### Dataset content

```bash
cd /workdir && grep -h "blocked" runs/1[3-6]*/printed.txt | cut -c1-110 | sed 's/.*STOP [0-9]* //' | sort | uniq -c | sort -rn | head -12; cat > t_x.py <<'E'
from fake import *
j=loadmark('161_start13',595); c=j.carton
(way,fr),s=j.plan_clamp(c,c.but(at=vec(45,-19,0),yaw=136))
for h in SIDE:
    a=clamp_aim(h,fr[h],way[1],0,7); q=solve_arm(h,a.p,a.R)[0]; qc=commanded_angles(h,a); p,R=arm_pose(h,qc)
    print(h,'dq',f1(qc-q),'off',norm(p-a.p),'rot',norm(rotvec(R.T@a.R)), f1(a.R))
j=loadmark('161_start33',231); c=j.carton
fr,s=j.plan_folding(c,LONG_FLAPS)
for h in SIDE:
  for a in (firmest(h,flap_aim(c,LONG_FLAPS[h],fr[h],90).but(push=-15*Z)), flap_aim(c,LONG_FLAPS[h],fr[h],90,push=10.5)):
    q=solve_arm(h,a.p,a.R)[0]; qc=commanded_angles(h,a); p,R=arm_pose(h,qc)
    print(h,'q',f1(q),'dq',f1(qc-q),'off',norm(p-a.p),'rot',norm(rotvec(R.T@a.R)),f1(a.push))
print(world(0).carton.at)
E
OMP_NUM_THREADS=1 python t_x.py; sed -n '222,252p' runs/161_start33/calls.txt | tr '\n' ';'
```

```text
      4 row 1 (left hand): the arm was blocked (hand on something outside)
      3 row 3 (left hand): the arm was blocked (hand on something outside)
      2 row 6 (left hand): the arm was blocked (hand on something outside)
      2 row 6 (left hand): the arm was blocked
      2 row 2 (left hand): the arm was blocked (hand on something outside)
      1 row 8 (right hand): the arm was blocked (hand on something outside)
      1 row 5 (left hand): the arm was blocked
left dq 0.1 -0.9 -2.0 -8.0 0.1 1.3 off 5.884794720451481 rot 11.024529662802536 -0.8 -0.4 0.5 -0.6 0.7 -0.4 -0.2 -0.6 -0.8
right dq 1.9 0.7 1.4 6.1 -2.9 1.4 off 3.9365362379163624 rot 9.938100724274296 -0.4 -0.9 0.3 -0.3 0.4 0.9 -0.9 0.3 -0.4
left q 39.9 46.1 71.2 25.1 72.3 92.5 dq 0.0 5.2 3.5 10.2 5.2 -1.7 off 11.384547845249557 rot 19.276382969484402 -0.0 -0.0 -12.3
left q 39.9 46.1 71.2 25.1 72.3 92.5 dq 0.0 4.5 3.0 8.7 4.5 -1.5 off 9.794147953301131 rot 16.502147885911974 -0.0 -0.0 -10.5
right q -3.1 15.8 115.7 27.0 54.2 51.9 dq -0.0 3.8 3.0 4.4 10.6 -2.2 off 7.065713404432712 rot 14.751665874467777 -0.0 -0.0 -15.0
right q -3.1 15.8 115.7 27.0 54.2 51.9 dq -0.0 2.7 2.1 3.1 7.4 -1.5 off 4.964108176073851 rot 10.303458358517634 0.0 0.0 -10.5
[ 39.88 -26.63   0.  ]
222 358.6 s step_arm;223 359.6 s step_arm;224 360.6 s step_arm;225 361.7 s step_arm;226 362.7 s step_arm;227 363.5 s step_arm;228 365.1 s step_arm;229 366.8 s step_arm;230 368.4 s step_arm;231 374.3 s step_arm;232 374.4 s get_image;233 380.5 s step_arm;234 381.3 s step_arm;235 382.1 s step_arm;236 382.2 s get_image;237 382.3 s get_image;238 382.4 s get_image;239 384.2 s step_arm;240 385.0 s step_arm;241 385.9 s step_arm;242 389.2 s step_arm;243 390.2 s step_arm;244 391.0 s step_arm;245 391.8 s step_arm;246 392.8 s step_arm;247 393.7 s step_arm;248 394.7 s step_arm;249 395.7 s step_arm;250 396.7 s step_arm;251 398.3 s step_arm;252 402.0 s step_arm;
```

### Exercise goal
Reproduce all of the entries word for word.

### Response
```bash
cd /workdir && grep -h "blocked" runs/1[3-6]*/printed.txt | cut -c1-110 | sed 's/.*STOP [0-9]* //' | sort | uniq -c | sort -rn | head -12; cat > t_x.py <<'E'
from fake import *
j=loadmark('161_start13',595); c=j.carton
(way,fr),s=j.plan_clamp(c,c.but(at=vec(45,-19,0),yaw=136))
for h in SIDE:
    a=clamp_aim(h,fr[h],way[1],0,7); q=solve_arm(h,a.p,a.R)[0]; qc=commanded_angles(h,a); p,R=arm_pose(h,qc)
    print(h,'dq',f1(qc-q),'off',norm(p-a.p),'rot',norm(rotvec(R.T@a.R)), f1(a.R))
j=loadmark('161_start33',231); c=j.carton
fr,s=j.plan_folding(c,LONG_FLAPS)
for h in SIDE:
  for a in (firmest(h,flap_aim(c,LONG_FLAPS[h],fr[h],90).but(push=-15*Z)), flap_aim(c,LONG_FLAPS[h],fr[h],90,push=10.5)):
    q=solve_arm(h,a.p,a.R)[0]; qc=commanded_angles(h,a); p,R=arm_pose(h,qc)
    print(h,'q',f1(q),'dq',f1(qc-q),'off',norm(p-a.p),'rot',norm(rotvec(R.T@a.R)),f1(a.push))
print(world(0).carton.at)
E
OMP_NUM_THREADS=1 python t_x.py; sed -n '222,252p' runs/161_start33/calls.txt | tr '\n' ';'
```

```text
      4 row 1 (left hand): the arm was blocked (hand on something outside)
      3 row 3 (left hand): the arm was blocked (hand on something outside)
      2 row 6 (left hand): the arm was blocked (hand on something outside)
      2 row 6 (left hand): the arm was blocked
      2 row 2 (left hand): the arm was blocked (hand on something outside)
      1 row 8 (right hand): the arm was blocked (hand on something outside)
      1 row 5 (left hand): the arm was blocked
left dq 0.1 -0.9 -2.0 -8.0 0.1 1.3 off 5.884794720451481 rot 11.024529662802536 -0.8 -0.4 0.5 -0.6 0.7 -0.4 -0.2 -0.6 -0.8
right dq 1.9 0.7 1.4 6.1 -2.9 1.4 off 3.9365362379163624 rot 9.938100724274296 -0.4 -0.9 0.3 -0.3 0.4 0.9 -0.9 0.3 -0.4
left q 39.9 46.1 71.2 25.1 72.3 92.5 dq 0.0 5.2 3.5 10.2 5.2 -1.7 off 11.384547845249557 rot 19.276382969484402 -0.0 -0.0 -12.3
left q 39.9 46.1 71.2 25.1 72.3 92.5 dq 0.0 4.5 3.0 8.7 4.5 -1.5 off 9.794147953301131 rot 16.502147885911974 -0.0 -0.0 -10.5
right q -3.1 15.8 115.7 27.0 54.2 51.9 dq -0.0 3.8 3.0 4.4 10.6 -2.2 off 7.065713404432712 rot 14.751665874467777 -0.0 -0.0 -15.0
right q -3.1 15.8 115.7 27.0 54.2 51.9 dq -0.0 2.7 2.1 3.1 7.4 -1.5 off 4.964108176073851 rot 10.303458358517634 0.0 0.0 -10.5
[ 39.88 -26.63   0.  ]
222 358.6 s step_arm;223 359.6 s step_arm;224 360.6 s step_arm;225 361.7 s step_arm;226 362.7 s step_arm;227 363.5 s step_arm;228 365.1 s step_arm;229 366.8 s step_arm;230 368.4 s step_arm;231 374.3 s step_arm;232 374.4 s get_image;233 380.5 s step_arm;234 381.3 s step_arm;235 382.1 s step_arm;236 382.2 s get_image;237 382.3 s get_image;238 382.4 s get_image;239 384.2 s step_arm;240 385.0 s step_arm;241 385.9 s step_arm;242 389.2 s step_arm;243 390.2 s step_arm;244 391.0 s step_arm;245 391.8 s step_arm;246 392.8 s step_arm;247 393.7 s step_arm;248 394.7 s step_arm;249 395.7 s step_arm;250 396.7 s step_arm;251 398.3 s step_arm;252 402.0 s step_arm;
```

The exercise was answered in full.